So many of us have the skill to progress so much farther in life than our awareness allows us to, and all that holds us back from grasping our dreams is the subconscious habits formed by constantly identifying with our immediate reality. In tense situations, emotions are taken in, and embraced somewhere within as personal qualities, rather than channeled through and out of the body. Those that have outlets of expression, and those that hold onto each and every feeling, emotion, and thought that they procure are very easily torn apart.

Having existed in both ends of this spectrum, I believe in the healing power of creative expression for people of all ages. As a child my first passion lay in writing, for it allowed me to get thoughts out of my head that I wasn’t comfortable sharing with my judgmental immediate family. I found solace in poetry and clever articulations of words, and I embraced this as an artistic avenue that I could carry with me throughout my life. I eventually evolved my craft into drawing, usually sketching with colored pencils, charcoal, and other fancy pens I could find at local shops. I would focus on a feeling within me that I planned to give life, and I would let the pen be the instrument for the song I would try to write. I would never see an image in my head prior to the end result, I though of the act of drawing as a translation.
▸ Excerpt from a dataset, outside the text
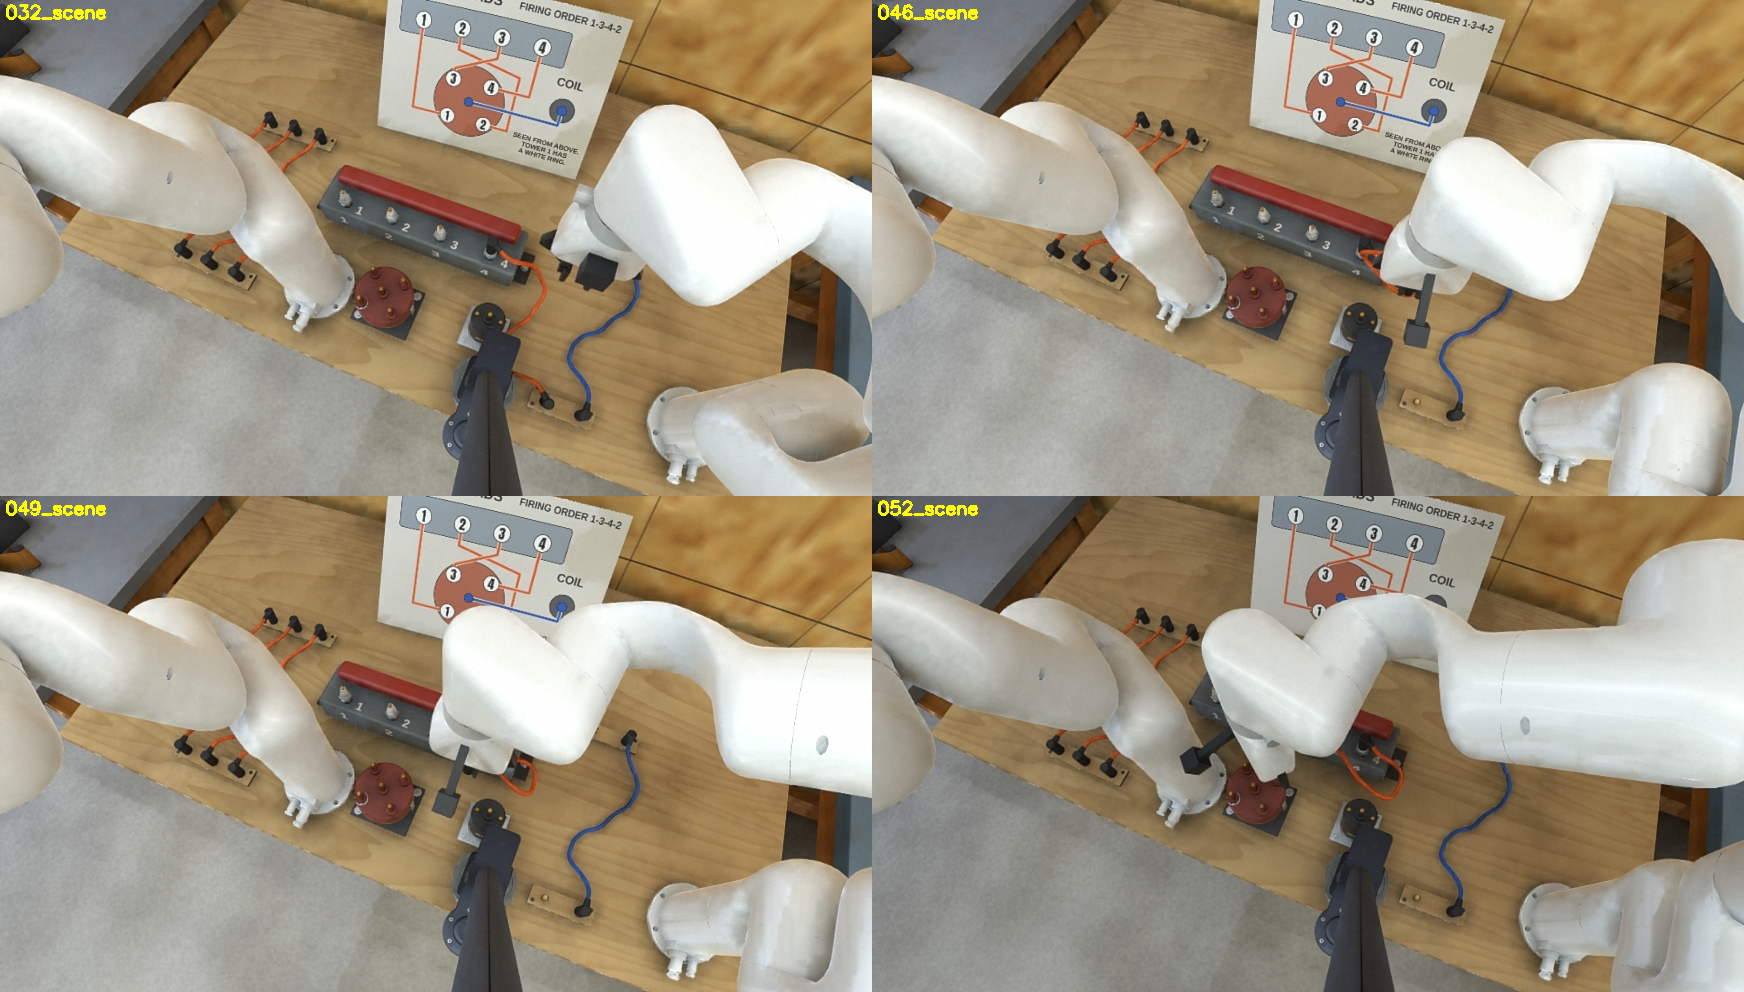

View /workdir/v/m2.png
When I reached high school, I had saved up enough to invest in equipment for music production. This is where I found a haven like I had never before dreamed. I played guitar from the age of four, and reaching a point where I could now create a whole compositional world to illustrate my stories in such an immersive form gave me the perfect place to get my thoughts out and clear my mind.

I never had many people to trust with my true thought processes and feelings, although eventually later in life I found the perfect people to surround myself with. However, during the time I didn’t have a safe place to vent about life, these art forms kept me sane and collected.

I knew many kids my age with broken homes and difficult situations like me, and even they had gone out of their way to find the resources for creative expression. Most of the connections I made growing up were through artistic collaborations, especially music. I used to escape to a friend’s house where we would set up our laptops and keyboards, and make arrangements all day.

One of the greatest things about having a healthy, divine, and creative place to express yourself is the fact that when you meet people through these avenues, it will only be on an identical healthy, divine, and creative level. This is the best way to attract the right people into your life, and I discovered that by sitting back within myself, and tuning into which frequencies needed to be channeled, and which ones belonged in my interaction with the world.

Of course cases with more intense feelings and emotions than mere keyboards and pencils can handle, so physical exercise comes in handy when you don’t want to break your valuables.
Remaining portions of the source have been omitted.